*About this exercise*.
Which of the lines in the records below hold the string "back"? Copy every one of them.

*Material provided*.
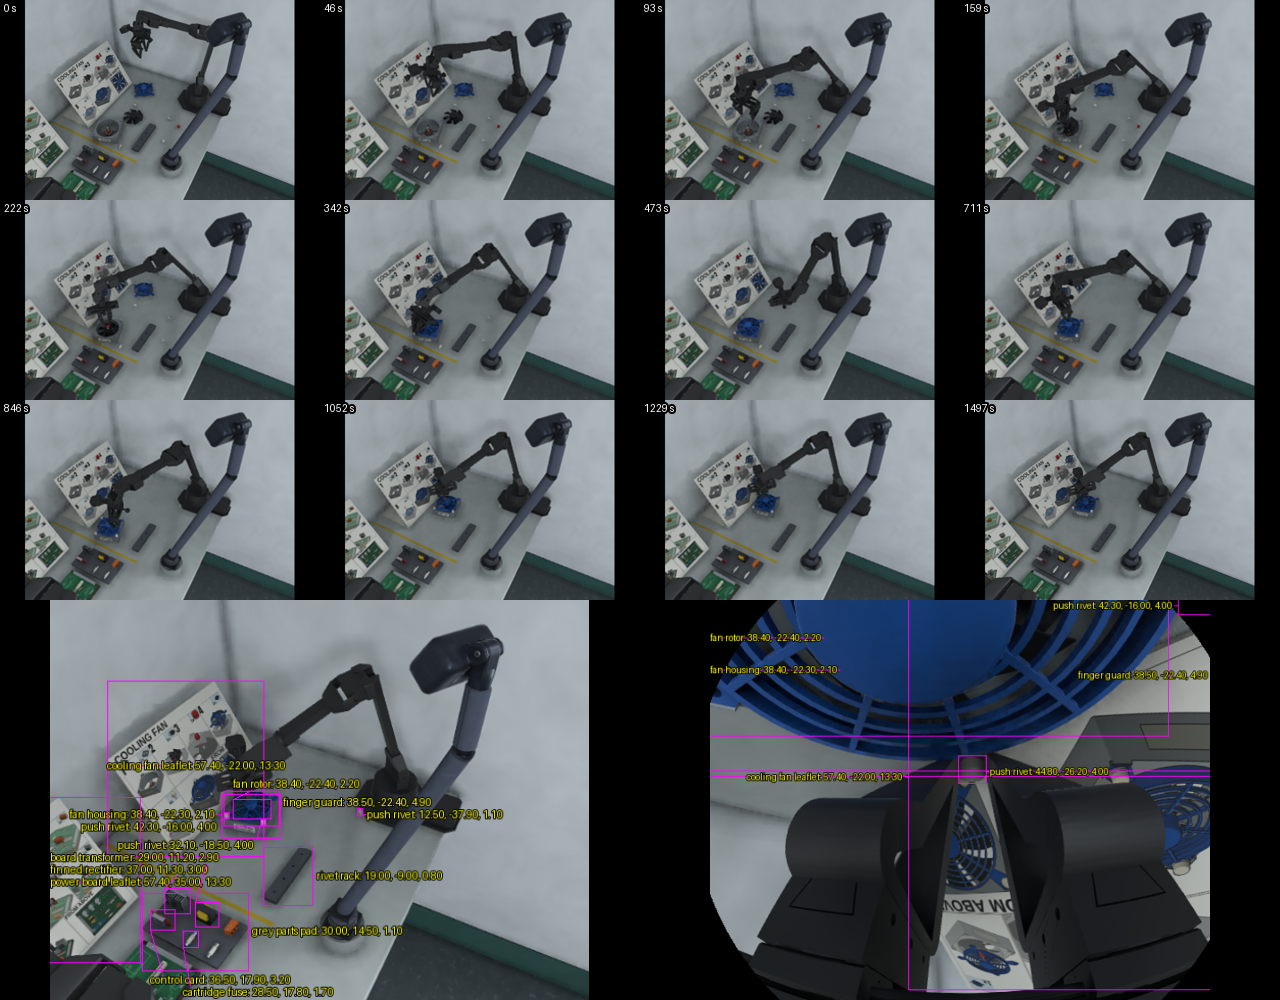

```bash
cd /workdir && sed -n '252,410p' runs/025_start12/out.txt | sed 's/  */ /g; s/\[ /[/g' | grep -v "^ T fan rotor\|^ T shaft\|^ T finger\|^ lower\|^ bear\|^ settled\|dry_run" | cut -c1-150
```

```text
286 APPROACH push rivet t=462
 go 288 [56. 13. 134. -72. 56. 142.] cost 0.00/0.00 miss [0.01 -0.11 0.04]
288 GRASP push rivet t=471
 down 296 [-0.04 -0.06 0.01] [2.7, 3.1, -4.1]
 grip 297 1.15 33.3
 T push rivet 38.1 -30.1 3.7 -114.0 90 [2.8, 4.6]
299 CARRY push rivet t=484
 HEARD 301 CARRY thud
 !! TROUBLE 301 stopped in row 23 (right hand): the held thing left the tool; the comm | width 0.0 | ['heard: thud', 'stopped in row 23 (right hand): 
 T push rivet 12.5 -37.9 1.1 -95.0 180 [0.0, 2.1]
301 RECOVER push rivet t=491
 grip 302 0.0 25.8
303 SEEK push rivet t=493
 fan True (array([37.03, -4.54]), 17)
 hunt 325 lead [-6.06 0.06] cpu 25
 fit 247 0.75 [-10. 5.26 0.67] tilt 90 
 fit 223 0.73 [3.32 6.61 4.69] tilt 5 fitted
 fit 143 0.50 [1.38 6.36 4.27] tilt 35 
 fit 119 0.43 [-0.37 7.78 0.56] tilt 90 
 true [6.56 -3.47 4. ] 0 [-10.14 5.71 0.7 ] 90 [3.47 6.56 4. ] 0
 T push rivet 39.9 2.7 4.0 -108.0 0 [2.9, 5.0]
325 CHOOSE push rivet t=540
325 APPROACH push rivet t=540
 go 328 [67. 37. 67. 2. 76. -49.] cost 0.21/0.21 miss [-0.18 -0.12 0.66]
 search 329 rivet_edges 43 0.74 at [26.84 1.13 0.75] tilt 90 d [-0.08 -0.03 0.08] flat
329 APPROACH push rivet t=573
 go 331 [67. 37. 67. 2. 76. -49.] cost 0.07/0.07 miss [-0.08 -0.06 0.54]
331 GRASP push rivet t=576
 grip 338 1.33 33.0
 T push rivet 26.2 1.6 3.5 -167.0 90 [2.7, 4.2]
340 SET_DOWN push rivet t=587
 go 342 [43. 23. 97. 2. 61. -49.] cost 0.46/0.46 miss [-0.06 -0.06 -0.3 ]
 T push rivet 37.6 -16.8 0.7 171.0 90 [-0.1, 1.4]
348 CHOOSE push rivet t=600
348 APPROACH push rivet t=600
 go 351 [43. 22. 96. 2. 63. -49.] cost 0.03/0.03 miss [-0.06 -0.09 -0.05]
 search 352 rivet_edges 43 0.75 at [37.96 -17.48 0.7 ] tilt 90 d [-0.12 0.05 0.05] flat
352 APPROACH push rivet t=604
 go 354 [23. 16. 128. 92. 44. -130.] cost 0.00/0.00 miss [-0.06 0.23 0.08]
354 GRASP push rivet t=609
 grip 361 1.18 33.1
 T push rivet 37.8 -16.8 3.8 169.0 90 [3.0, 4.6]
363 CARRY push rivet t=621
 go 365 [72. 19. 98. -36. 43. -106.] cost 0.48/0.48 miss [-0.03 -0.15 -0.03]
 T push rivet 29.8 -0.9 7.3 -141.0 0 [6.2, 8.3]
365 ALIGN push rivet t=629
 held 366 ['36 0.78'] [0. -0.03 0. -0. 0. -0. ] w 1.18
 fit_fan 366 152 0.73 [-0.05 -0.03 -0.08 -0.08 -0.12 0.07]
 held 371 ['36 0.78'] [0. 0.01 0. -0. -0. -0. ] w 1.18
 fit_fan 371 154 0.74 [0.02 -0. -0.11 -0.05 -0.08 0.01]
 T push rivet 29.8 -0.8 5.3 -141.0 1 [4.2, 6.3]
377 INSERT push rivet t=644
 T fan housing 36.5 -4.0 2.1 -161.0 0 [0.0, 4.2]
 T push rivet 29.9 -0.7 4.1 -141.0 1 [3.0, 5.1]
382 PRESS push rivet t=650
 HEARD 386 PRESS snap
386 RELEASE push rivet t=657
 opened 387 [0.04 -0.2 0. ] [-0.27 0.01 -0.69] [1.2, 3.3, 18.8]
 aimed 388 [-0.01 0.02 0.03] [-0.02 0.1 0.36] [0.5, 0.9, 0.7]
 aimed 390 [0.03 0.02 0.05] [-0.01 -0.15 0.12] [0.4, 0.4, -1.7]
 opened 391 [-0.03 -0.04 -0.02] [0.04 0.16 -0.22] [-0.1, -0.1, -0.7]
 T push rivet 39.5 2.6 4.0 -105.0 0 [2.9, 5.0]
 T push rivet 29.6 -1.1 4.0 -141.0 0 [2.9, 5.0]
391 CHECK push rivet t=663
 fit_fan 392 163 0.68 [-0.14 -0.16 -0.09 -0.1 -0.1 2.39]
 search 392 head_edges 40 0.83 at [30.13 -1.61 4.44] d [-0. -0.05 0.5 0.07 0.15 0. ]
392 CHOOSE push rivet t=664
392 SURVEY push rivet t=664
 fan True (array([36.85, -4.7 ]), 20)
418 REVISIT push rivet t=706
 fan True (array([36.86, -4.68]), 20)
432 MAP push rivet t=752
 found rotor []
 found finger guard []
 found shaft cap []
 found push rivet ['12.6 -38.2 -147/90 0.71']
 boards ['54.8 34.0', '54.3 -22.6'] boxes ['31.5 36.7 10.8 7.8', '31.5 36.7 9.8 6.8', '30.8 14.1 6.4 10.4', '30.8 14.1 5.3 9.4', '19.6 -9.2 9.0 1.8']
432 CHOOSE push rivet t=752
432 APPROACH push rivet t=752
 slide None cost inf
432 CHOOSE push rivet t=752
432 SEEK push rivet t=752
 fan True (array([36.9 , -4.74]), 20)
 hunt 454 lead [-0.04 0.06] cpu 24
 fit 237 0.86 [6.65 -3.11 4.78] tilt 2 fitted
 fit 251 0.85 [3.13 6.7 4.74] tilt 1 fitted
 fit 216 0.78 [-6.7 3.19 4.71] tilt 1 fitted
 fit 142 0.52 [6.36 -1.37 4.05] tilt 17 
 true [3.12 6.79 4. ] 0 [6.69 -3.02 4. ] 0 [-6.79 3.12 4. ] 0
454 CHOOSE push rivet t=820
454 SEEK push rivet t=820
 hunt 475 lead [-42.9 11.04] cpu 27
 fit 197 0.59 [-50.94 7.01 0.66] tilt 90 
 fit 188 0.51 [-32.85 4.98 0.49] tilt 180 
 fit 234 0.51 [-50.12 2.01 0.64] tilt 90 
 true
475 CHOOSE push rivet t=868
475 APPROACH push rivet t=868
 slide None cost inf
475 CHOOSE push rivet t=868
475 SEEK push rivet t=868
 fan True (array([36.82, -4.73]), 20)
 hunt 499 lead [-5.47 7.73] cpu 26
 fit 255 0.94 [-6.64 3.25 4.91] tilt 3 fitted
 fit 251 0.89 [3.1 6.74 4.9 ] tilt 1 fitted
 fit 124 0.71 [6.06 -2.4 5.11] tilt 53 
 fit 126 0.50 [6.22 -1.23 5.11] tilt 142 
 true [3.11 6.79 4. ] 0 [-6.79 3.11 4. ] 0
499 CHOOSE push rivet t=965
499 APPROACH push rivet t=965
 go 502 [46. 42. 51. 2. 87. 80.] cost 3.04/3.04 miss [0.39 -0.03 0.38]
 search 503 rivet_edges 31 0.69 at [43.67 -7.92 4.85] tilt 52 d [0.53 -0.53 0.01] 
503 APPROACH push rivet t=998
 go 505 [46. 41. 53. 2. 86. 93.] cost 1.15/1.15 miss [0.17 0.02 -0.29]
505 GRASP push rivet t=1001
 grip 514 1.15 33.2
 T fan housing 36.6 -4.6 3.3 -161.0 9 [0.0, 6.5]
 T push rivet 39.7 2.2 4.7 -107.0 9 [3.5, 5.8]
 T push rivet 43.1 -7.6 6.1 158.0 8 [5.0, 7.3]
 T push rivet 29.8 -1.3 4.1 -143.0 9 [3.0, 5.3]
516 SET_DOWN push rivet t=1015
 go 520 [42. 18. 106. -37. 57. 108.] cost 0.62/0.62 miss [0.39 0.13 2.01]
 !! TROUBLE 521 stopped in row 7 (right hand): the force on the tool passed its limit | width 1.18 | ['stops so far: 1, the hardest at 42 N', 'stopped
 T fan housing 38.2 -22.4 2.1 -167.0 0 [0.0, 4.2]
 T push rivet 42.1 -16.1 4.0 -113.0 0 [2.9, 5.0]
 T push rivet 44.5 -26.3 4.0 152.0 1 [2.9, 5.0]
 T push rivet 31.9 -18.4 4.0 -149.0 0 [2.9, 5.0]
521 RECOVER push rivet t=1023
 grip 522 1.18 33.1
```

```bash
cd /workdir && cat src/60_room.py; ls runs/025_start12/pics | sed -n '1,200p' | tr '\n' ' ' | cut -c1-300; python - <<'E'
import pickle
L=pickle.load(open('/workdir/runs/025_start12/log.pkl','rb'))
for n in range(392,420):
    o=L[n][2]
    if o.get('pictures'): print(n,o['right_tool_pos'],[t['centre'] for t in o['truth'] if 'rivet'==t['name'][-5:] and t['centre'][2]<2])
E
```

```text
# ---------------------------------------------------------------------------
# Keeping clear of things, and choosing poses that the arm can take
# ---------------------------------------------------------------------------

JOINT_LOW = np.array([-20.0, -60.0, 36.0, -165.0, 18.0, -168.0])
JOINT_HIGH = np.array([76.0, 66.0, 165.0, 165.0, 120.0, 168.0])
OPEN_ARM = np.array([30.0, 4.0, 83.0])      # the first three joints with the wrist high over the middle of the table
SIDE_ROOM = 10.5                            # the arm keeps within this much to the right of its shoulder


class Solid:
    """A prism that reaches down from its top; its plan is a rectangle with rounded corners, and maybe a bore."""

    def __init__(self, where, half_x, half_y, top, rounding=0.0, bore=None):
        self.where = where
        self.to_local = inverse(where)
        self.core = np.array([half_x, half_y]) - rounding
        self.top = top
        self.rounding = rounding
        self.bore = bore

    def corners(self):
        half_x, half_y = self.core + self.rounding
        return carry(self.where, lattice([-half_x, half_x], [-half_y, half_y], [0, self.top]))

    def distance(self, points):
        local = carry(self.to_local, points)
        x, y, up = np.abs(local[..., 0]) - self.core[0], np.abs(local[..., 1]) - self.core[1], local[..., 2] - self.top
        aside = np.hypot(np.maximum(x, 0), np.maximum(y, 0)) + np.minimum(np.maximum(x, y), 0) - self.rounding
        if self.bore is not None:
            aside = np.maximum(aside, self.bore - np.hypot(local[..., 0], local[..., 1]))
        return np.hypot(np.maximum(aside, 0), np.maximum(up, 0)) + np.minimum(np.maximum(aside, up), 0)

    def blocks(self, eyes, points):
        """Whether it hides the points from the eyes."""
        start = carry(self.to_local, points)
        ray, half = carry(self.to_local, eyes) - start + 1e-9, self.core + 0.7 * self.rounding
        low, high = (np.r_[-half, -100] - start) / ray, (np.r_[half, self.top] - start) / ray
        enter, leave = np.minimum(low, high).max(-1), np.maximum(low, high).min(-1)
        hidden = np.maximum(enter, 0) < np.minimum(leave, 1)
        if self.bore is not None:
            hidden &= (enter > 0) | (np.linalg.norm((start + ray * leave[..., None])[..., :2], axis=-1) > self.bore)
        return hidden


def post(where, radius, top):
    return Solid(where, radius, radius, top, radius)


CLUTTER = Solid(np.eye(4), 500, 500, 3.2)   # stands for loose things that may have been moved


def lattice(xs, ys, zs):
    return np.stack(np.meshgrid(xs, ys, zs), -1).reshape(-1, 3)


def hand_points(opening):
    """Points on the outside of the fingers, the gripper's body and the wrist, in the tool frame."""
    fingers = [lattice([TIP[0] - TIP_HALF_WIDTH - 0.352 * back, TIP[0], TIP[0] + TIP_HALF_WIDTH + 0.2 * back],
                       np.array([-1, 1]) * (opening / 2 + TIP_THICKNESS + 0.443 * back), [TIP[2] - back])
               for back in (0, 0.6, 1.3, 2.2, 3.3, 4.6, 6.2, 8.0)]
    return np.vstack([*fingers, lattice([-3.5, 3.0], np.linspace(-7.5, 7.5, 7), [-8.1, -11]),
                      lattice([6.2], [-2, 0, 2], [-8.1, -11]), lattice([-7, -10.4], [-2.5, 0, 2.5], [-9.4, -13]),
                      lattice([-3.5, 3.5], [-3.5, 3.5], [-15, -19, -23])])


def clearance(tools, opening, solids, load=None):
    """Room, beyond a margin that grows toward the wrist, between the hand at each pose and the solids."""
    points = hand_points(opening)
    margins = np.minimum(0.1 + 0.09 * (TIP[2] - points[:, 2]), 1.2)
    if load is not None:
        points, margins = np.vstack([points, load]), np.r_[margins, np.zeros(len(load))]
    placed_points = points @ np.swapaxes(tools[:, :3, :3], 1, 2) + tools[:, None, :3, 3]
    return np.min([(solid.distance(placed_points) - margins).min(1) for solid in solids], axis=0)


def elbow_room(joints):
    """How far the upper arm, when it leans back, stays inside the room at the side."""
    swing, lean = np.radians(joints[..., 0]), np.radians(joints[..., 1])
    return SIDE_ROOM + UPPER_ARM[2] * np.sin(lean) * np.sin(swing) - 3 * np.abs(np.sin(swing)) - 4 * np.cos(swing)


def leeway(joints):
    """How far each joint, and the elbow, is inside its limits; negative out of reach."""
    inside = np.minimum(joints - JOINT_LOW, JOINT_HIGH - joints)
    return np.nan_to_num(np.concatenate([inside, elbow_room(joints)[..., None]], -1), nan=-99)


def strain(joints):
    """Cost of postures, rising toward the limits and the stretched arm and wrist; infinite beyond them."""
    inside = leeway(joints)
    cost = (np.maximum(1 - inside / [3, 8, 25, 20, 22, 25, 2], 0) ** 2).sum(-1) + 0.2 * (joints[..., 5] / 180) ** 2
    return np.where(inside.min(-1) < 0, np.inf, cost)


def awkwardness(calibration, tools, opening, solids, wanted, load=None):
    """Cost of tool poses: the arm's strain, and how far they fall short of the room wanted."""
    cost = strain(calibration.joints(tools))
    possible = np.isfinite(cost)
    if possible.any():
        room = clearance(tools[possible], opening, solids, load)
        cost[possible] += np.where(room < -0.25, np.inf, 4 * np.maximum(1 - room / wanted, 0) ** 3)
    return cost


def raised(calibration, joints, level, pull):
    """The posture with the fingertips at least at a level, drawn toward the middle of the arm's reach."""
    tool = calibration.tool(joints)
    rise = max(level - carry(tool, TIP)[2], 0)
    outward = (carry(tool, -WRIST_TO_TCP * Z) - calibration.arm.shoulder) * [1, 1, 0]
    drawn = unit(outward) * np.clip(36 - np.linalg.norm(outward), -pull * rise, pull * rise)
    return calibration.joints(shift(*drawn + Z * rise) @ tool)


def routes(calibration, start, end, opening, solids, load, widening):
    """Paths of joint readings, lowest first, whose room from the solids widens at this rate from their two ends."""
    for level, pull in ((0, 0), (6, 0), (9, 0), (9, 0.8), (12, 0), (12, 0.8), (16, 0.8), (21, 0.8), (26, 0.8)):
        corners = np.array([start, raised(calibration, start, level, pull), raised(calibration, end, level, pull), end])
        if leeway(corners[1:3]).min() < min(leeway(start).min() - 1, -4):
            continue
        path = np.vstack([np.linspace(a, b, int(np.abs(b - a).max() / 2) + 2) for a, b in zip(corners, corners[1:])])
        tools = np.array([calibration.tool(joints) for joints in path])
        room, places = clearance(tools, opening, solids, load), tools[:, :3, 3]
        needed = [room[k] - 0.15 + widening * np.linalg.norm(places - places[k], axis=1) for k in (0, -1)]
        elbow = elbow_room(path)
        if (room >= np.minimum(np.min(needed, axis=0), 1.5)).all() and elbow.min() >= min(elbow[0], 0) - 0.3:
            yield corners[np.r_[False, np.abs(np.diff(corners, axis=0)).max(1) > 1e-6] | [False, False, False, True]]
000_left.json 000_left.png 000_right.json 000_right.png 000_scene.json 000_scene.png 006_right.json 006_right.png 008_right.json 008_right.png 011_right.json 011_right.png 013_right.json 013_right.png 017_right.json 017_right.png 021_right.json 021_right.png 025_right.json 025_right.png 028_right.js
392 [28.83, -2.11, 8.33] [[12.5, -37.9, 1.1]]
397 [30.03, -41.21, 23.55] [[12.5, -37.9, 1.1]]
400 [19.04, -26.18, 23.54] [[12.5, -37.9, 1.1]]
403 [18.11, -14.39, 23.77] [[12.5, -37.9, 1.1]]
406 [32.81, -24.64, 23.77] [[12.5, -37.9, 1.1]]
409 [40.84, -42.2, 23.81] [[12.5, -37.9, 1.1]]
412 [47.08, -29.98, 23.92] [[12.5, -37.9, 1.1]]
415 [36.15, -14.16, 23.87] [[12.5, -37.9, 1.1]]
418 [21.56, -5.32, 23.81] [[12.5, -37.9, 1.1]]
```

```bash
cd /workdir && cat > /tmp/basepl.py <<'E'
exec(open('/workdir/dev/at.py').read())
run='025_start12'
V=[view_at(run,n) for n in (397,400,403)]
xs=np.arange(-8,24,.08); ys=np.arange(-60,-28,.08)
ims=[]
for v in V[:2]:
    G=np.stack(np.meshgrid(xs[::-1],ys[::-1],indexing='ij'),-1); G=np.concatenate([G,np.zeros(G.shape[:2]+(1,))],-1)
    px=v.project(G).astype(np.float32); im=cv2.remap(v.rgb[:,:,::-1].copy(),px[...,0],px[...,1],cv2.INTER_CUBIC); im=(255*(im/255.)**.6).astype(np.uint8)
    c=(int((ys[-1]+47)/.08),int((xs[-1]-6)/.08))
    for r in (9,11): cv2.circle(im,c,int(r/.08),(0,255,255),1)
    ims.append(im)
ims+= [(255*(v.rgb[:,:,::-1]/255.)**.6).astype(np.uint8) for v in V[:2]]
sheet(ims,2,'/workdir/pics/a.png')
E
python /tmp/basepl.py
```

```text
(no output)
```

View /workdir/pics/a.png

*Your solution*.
    fingers = [lattice([TIP[0] - TIP_HALF_WIDTH - 0.352 * back, TIP[0], TIP[0] + TIP_HALF_WIDTH + 0.2 * back],
                       np.array([-1, 1]) * (opening / 2 + TIP_THICKNESS + 0.443 * back), [TIP[2] - back])
               for back in (0, 0.6, 1.3, 2.2, 3.3, 4.6, 6.2, 8.0)]
    """How far the upper arm, when it leans back, stays inside the room at the side."""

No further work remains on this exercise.